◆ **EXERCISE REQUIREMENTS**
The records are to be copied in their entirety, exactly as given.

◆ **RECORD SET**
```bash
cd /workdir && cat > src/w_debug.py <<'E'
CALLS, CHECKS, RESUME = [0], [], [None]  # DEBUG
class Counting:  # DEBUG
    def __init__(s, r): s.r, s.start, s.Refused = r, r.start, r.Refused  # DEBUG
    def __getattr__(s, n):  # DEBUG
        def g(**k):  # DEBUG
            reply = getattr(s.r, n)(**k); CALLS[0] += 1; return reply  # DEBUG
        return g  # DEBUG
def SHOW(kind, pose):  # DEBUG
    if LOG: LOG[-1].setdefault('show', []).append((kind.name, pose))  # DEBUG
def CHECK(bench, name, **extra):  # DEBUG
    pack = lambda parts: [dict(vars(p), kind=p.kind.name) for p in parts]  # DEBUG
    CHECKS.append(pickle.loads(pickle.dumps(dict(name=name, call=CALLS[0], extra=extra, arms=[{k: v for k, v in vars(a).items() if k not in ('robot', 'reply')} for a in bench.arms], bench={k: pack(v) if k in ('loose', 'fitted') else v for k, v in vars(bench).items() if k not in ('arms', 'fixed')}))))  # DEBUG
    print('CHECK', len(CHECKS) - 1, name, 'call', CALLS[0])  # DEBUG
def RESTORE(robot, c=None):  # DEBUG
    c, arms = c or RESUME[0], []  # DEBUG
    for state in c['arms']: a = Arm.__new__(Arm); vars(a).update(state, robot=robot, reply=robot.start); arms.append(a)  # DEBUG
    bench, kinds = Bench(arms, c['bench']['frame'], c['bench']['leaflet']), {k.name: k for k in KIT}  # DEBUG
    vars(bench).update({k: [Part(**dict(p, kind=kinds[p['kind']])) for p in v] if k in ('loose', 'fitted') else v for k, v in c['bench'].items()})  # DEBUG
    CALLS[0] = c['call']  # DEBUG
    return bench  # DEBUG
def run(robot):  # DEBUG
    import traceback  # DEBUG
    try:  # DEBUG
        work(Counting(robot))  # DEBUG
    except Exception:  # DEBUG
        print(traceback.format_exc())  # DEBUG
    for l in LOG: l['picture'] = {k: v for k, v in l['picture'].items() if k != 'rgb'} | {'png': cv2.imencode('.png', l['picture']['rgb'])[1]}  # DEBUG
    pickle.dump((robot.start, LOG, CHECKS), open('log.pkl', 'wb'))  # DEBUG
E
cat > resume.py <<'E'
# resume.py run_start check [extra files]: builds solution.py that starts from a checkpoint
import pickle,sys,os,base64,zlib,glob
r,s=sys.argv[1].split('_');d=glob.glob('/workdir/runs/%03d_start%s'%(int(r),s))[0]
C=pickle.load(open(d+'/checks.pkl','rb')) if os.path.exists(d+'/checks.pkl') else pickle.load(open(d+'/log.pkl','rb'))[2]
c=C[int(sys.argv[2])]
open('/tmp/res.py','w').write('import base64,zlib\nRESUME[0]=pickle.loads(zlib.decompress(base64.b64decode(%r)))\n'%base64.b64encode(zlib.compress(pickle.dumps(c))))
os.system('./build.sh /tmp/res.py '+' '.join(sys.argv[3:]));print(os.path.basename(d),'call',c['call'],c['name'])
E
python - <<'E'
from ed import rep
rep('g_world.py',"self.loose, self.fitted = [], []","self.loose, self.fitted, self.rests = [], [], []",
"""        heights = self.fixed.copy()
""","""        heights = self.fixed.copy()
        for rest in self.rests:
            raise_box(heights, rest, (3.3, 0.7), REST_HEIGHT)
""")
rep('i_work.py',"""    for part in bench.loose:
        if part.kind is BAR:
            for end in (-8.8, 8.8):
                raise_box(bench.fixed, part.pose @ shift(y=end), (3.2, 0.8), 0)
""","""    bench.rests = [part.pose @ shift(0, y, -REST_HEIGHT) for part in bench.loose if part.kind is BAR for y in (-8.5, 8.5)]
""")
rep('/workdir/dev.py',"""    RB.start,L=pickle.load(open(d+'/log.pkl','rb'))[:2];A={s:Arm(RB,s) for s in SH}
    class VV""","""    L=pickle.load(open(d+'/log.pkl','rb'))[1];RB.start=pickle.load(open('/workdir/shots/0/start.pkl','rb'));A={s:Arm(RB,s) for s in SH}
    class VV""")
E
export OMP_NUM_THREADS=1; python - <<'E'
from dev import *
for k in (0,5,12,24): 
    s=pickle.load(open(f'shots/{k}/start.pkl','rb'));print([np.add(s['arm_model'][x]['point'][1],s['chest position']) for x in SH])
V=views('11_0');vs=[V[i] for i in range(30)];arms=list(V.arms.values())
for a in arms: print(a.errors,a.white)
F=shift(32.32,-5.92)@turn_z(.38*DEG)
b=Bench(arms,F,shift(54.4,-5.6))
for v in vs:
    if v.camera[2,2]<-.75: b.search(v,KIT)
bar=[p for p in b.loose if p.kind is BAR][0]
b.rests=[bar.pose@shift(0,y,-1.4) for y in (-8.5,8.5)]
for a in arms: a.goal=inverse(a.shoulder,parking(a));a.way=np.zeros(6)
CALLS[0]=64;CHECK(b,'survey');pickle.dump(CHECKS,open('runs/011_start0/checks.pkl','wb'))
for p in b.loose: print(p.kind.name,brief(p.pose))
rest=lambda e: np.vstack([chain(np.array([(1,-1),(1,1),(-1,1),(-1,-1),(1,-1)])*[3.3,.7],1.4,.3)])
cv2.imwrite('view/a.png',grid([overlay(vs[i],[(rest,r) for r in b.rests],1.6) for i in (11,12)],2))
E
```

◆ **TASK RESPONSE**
```bash
cd /workdir && cat > src/w_debug.py <<'E'
CALLS, CHECKS, RESUME = [0], [], [None]  # DEBUG
class Counting:  # DEBUG
    def __init__(s, r): s.r, s.start, s.Refused = r, r.start, r.Refused  # DEBUG
    def __getattr__(s, n):  # DEBUG
        def g(**k):  # DEBUG
            reply = getattr(s.r, n)(**k); CALLS[0] += 1; return reply  # DEBUG
        return g  # DEBUG
def SHOW(kind, pose):  # DEBUG
    if LOG: LOG[-1].setdefault('show', []).append((kind.name, pose))  # DEBUG
def CHECK(bench, name, **extra):  # DEBUG
    pack = lambda parts: [dict(vars(p), kind=p.kind.name) for p in parts]  # DEBUG
    CHECKS.append(pickle.loads(pickle.dumps(dict(name=name, call=CALLS[0], extra=extra, arms=[{k: v for k, v in vars(a).items() if k not in ('robot', 'reply')} for a in bench.arms], bench={k: pack(v) if k in ('loose', 'fitted') else v for k, v in vars(bench).items() if k not in ('arms', 'fixed')}))))  # DEBUG
    print('CHECK', len(CHECKS) - 1, name, 'call', CALLS[0])  # DEBUG
def RESTORE(robot, c=None):  # DEBUG
    c, arms = c or RESUME[0], []  # DEBUG
    for state in c['arms']: a = Arm.__new__(Arm); vars(a).update(state, robot=robot, reply=robot.start); arms.append(a)  # DEBUG
    bench, kinds = Bench(arms, c['bench']['frame'], c['bench']['leaflet']), {k.name: k for k in KIT}  # DEBUG
    vars(bench).update({k: [Part(**dict(p, kind=kinds[p['kind']])) for p in v] if k in ('loose', 'fitted') else v for k, v in c['bench'].items()})  # DEBUG
    CALLS[0] = c['call']  # DEBUG
    return bench  # DEBUG
def run(robot):  # DEBUG
    import traceback  # DEBUG
    try:  # DEBUG
        work(Counting(robot))  # DEBUG
    except Exception:  # DEBUG
        print(traceback.format_exc())  # DEBUG
    for l in LOG: l['picture'] = {k: v for k, v in l['picture'].items() if k != 'rgb'} | {'png': cv2.imencode('.png', l['picture']['rgb'])[1]}  # DEBUG
    pickle.dump((robot.start, LOG, CHECKS), open('log.pkl', 'wb'))  # DEBUG
E
cat > resume.py <<'E'
# resume.py run_start check [extra files]: builds solution.py that starts from a checkpoint
import pickle,sys,os,base64,zlib,glob
r,s=sys.argv[1].split('_');d=glob.glob('/workdir/runs/%03d_start%s'%(int(r),s))[0]
C=pickle.load(open(d+'/checks.pkl','rb')) if os.path.exists(d+'/checks.pkl') else pickle.load(open(d+'/log.pkl','rb'))[2]
c=C[int(sys.argv[2])]
open('/tmp/res.py','w').write('import base64,zlib\nRESUME[0]=pickle.loads(zlib.decompress(base64.b64decode(%r)))\n'%base64.b64encode(zlib.compress(pickle.dumps(c))))
os.system('./build.sh /tmp/res.py '+' '.join(sys.argv[3:]));print(os.path.basename(d),'call',c['call'],c['name'])
E
python - <<'E'
from ed import rep
rep('g_world.py',"self.loose, self.fitted = [], []","self.loose, self.fitted, self.rests = [], [], []",
"""        heights = self.fixed.copy()
""","""        heights = self.fixed.copy()
        for rest in self.rests:
            raise_box(heights, rest, (3.3, 0.7), REST_HEIGHT)
""")
rep('i_work.py',"""    for part in bench.loose:
        if part.kind is BAR:
            for end in (-8.8, 8.8):
                raise_box(bench.fixed, part.pose @ shift(y=end), (3.2, 0.8), 0)
""","""    bench.rests = [part.pose @ shift(0, y, -REST_HEIGHT) for part in bench.loose if part.kind is BAR for y in (-8.5, 8.5)]
""")
rep('/workdir/dev.py',"""    RB.start,L=pickle.load(open(d+'/log.pkl','rb'))[:2];A={s:Arm(RB,s) for s in SH}
    class VV""","""    L=pickle.load(open(d+'/log.pkl','rb'))[1];RB.start=pickle.load(open('/workdir/shots/0/start.pkl','rb'));A={s:Arm(RB,s) for s in SH}
    class VV""")
E
export OMP_NUM_THREADS=1; python - <<'E'
from dev import *
for k in (0,5,12,24): 
    s=pickle.load(open(f'shots/{k}/start.pkl','rb'));print([np.add(s['arm_model'][x]['point'][1],s['chest position']) for x in SH])
V=views('11_0');vs=[V[i] for i in range(30)];arms=list(V.arms.values())
for a in arms: print(a.errors,a.white)
F=shift(32.32,-5.92)@turn_z(.38*DEG)
b=Bench(arms,F,shift(54.4,-5.6))
for v in vs:
    if v.camera[2,2]<-.75: b.search(v,KIT)
bar=[p for p in b.loose if p.kind is BAR][0]
b.rests=[bar.pose@shift(0,y,-1.4) for y in (-8.5,8.5)]
for a in arms: a.goal=inverse(a.shoulder,parking(a));a.way=np.zeros(6)
CALLS[0]=64;CHECK(b,'survey');pickle.dump(CHECKS,open('runs/011_start0/checks.pkl','wb'))
for p in b.loose: print(p.kind.name,brief(p.pose))
rest=lambda e: np.vstack([chain(np.array([(1,-1),(1,1),(-1,1),(-1,-1),(1,-1)])*[3.3,.7],1.4,.3)])
cv2.imwrite('view/a.png',grid([overlay(vs[i],[(rest,r) for r in b.rests],1.6) for i in (11,12)],2))
E
```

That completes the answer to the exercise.